A orillas del río Piedra me senté y lloré. Los recuerdos de aquella noche son confusos y vagos. Sólo sé que estuve cerca de la muerte, pero no recuerdo cómo es su rostro, ni adónde me llevaba.

Me gustaría recordarla, para poder también expulsarla de mi corazón. Pero no puedo. Todo parece un sueño, desde el momento en que salí de aquel túnel oscuro y encontré un mundo donde también había descendido ya la noche.

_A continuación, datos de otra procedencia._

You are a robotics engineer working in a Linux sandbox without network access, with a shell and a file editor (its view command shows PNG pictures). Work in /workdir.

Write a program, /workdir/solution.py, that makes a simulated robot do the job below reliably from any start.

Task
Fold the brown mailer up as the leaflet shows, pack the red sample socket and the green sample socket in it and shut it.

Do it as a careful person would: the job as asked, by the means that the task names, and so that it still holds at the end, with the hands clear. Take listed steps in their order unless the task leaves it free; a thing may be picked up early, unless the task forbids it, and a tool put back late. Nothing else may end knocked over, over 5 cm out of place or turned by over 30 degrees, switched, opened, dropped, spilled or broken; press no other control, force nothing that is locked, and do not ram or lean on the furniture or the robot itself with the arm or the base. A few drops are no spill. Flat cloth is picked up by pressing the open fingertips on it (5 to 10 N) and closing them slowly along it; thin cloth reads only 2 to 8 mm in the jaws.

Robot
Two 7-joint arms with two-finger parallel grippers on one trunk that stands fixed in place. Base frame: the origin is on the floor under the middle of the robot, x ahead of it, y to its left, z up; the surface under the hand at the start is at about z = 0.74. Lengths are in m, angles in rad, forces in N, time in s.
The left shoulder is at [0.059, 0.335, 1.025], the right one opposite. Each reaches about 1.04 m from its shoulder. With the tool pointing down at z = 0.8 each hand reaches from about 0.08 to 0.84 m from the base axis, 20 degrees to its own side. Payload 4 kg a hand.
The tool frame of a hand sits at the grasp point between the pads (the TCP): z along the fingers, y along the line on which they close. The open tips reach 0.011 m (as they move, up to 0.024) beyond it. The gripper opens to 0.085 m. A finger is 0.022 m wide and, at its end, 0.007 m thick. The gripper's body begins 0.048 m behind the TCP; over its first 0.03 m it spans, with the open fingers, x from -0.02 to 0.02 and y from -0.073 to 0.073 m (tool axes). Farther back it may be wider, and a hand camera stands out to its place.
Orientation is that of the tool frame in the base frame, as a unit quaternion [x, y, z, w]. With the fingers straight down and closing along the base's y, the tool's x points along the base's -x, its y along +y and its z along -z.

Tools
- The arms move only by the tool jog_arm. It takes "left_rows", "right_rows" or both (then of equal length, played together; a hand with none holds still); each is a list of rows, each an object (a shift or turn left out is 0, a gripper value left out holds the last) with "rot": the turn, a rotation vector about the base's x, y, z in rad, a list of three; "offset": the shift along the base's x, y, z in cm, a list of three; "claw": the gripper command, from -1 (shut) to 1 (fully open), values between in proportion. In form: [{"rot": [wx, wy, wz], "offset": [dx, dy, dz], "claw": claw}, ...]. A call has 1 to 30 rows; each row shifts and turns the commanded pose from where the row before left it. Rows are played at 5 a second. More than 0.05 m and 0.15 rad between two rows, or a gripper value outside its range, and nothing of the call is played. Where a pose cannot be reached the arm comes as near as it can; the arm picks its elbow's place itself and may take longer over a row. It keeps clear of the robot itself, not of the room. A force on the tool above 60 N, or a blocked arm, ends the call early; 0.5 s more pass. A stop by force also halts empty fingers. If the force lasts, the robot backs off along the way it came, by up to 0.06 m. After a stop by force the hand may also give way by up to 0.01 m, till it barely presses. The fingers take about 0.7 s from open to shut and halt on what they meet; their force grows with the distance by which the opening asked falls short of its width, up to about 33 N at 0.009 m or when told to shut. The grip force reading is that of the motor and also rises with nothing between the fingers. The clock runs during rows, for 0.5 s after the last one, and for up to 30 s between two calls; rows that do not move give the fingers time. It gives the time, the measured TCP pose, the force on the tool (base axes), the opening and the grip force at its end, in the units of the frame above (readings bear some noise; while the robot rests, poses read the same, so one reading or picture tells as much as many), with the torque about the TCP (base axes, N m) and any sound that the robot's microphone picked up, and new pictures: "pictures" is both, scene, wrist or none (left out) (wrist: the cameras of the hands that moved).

En el cielo no brillaba ninguna estrella. Recuerdo vagamente haber caminado hasta el coche, sacado la pequeña bolsa que llevaba conmigo y comenzado a andar sin rumbo. Debo de haber caminado hasta la carretera, y tratado de hacer autostop para regresar a Zaragoza, sin haberlo conseguido. Terminé volviendo a los jardines del monasterio.

El ruido del agua era omnipresente: las cascadas estaban en todos los rincones, y yo veía la presencia de la Gran Madre persiguiéndome a dondequiera que fuese. Sí, Ella había amado el mundo; había amado el mundo tanto como Dios, porque también había dado a su hijo para que fuera sacrificado por los hombres. Pero ¿entendería el amor de una mujer por un hombre?

Ella puede haber sufrido por amor, pero era un amor diferente. Su gran Novio lo sabía todo, hacía milagros. Su novio en la Tierra era un trabajador humilde, que creía todo lo que sus sueños le contaban. Ella nunca supo lo que era abandonar o ser abandonada por un hombre. Cuando José pensó en expulsarla de la casa porque estaba embarazada, el Novio de los cielos le envió un ángel para impedir que eso sucediese.

Su hijo la dejó. Pero los hijos siempre dejan a los padres. Es fácil sufrir por amor al prójimo, por amor al mundo o por amor al hijo. Ese sufrimiento da la sensación de que todo eso es parte de la vida, de que es un dolor noble y grandioso. Es fácil sufrir por amor a una causa, o a una misión: eso sólo engrandece el corazón del que sufre.

Pero ¿cómo explicar el sufrimiento por un hombre? Es imposible. Entonces, la gente se siente en el infierno, porque no existe nobleza ni grandeza, apenas miseria.